Re: [Solved] Luks - Failing to boot

seth wrote:

Does it help to add "systemd.swap=false" to the kernel parameters?

Did you try whether downgrading systemd and systemd-libs "fixes" it?
If it hallucinates devices from remnant blocks of the previous FS or somewhere™ out of the GPT, you'd effectively have to "dd if=/dev/zero" the entire disk…
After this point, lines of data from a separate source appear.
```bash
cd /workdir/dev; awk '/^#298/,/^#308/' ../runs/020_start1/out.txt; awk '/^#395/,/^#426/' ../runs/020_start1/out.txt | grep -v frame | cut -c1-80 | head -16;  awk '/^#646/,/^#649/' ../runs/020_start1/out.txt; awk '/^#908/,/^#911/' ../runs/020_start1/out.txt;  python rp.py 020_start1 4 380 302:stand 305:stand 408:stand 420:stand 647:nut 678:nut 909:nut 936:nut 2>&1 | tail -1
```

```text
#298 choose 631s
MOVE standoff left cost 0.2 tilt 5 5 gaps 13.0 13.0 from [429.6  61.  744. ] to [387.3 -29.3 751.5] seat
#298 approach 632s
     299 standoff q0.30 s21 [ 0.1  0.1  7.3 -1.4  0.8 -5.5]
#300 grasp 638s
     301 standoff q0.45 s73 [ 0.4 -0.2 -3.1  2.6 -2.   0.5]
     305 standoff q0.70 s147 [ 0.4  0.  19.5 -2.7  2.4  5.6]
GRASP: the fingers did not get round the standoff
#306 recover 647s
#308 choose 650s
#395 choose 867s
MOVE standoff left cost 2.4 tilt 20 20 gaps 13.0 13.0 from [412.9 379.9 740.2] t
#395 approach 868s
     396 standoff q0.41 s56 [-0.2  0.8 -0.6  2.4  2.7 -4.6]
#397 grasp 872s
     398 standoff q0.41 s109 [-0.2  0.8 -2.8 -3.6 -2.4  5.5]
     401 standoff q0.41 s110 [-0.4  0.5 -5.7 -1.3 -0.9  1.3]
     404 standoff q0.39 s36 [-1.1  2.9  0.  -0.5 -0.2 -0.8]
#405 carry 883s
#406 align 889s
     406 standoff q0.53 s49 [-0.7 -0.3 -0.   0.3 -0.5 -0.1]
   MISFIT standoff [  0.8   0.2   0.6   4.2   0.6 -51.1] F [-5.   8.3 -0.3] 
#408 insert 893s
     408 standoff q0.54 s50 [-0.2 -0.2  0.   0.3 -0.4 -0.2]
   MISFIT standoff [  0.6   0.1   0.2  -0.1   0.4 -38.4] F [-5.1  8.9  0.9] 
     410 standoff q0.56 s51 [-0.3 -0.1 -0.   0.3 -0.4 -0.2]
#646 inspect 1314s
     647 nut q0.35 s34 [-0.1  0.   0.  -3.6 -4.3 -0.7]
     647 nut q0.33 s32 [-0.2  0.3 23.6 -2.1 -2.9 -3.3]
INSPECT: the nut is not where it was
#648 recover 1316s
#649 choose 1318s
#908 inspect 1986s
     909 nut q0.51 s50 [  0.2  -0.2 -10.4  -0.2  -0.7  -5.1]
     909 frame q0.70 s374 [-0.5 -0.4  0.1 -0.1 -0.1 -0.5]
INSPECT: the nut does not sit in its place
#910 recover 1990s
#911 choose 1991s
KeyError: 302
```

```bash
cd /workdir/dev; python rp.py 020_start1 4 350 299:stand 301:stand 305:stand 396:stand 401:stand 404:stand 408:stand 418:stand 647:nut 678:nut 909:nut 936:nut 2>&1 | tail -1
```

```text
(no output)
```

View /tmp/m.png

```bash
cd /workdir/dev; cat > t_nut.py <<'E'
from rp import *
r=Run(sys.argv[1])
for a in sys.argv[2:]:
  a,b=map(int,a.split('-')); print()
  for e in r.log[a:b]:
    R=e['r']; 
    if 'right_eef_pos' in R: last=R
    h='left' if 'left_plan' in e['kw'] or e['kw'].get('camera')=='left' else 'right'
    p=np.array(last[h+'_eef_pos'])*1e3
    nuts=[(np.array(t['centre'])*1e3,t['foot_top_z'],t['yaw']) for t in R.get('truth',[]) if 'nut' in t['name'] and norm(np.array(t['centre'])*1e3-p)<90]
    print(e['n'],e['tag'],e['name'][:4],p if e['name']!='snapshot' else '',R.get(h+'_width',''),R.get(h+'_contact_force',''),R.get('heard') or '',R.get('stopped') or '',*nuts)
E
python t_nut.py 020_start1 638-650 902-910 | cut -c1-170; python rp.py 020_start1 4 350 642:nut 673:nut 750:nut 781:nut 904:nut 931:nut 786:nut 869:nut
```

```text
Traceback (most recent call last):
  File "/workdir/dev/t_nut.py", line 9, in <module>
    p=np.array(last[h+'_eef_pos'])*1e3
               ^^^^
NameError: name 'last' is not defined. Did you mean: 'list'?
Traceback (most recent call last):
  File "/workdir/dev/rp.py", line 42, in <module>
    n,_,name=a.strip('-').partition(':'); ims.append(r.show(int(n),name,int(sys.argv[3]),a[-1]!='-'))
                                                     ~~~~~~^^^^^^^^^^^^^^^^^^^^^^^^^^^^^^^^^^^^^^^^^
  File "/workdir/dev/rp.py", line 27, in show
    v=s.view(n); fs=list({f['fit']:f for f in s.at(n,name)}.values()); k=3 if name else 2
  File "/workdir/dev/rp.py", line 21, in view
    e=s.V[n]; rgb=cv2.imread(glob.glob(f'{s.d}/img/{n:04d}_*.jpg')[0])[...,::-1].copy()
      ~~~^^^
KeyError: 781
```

If this is a regression and 254 doesn't exhibut this behavior, you also wanna force lennart to "notAorOurBug" this at https://github.com/systemd/systemd/issues

I will try later the kenel option you suggest. As far rolling back to 254 and fixing it, yes, I can try that too, but I dont think it is needed since that post you linked here at the beggining of your inputs our friend did rollback with his snapshot to 254 and that fixed it for him.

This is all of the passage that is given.